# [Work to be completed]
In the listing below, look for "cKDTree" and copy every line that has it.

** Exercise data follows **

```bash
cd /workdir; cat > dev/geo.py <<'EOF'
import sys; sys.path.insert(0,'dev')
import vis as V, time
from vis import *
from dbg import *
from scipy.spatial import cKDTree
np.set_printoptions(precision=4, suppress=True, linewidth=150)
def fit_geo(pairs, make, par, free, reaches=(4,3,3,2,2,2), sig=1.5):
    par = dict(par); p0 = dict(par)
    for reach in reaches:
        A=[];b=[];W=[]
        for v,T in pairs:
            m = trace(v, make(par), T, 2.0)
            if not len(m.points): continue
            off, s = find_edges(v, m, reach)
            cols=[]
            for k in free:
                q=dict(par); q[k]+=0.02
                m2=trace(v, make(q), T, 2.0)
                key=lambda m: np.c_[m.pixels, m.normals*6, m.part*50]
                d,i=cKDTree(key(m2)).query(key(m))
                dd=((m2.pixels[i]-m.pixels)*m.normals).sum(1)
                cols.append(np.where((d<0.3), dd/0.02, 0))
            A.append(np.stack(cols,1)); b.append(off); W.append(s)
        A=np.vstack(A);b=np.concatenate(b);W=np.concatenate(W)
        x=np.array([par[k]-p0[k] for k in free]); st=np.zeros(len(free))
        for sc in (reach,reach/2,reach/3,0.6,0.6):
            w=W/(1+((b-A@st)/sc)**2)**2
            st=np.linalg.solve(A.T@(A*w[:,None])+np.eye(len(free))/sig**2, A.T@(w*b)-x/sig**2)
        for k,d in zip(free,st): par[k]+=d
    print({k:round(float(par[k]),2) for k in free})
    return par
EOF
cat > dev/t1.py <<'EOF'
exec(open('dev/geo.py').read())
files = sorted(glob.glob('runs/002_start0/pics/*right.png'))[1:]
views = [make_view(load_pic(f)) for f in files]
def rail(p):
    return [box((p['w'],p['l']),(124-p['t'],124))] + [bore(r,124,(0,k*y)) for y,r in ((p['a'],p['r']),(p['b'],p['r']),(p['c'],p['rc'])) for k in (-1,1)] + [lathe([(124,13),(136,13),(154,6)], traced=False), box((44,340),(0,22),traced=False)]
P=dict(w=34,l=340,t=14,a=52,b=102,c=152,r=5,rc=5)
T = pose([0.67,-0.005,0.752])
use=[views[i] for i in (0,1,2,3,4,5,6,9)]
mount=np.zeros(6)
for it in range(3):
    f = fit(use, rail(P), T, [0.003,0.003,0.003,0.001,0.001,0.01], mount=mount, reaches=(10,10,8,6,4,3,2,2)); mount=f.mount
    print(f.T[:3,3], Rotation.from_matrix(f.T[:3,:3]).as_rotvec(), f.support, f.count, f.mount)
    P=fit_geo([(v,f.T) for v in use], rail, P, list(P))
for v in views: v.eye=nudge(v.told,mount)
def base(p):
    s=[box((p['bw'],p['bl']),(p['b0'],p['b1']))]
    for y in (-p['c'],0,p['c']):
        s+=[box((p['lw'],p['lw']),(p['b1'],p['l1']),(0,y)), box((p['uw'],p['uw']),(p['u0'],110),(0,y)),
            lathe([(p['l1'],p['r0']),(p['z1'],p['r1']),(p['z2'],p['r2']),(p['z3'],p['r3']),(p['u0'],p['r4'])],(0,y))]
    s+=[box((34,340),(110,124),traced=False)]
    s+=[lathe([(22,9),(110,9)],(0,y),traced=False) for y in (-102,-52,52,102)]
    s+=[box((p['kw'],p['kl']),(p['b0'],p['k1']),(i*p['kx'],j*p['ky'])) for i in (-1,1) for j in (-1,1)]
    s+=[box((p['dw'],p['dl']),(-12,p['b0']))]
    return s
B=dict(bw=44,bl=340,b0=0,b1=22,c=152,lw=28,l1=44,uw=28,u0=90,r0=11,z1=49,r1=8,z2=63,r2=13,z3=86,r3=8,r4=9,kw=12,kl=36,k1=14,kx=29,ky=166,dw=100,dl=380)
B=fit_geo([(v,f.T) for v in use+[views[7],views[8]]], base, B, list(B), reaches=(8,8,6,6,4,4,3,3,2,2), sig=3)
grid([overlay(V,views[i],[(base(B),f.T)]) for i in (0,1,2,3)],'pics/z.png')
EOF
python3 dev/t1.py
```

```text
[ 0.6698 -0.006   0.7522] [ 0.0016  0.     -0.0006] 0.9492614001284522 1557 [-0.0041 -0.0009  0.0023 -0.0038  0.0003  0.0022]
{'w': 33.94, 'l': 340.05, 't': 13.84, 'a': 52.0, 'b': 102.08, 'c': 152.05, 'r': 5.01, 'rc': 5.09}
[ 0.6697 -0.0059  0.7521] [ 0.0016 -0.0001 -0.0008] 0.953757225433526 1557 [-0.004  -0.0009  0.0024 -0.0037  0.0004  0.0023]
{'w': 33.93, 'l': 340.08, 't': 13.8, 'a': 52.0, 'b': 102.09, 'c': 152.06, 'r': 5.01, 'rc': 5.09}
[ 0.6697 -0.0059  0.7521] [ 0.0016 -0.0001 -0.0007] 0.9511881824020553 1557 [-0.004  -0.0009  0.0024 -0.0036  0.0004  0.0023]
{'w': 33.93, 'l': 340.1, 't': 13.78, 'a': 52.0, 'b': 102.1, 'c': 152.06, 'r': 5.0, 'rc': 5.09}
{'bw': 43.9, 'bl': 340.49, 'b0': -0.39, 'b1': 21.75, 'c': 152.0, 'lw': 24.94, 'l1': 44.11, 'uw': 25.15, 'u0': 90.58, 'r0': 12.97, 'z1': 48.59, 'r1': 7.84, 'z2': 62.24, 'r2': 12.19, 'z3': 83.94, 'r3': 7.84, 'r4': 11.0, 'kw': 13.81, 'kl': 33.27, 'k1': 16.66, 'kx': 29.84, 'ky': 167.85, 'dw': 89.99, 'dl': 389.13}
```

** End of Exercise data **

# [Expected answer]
from scipy.spatial import cKDTree
                d,i=cKDTree(key(m2)).query(key(m))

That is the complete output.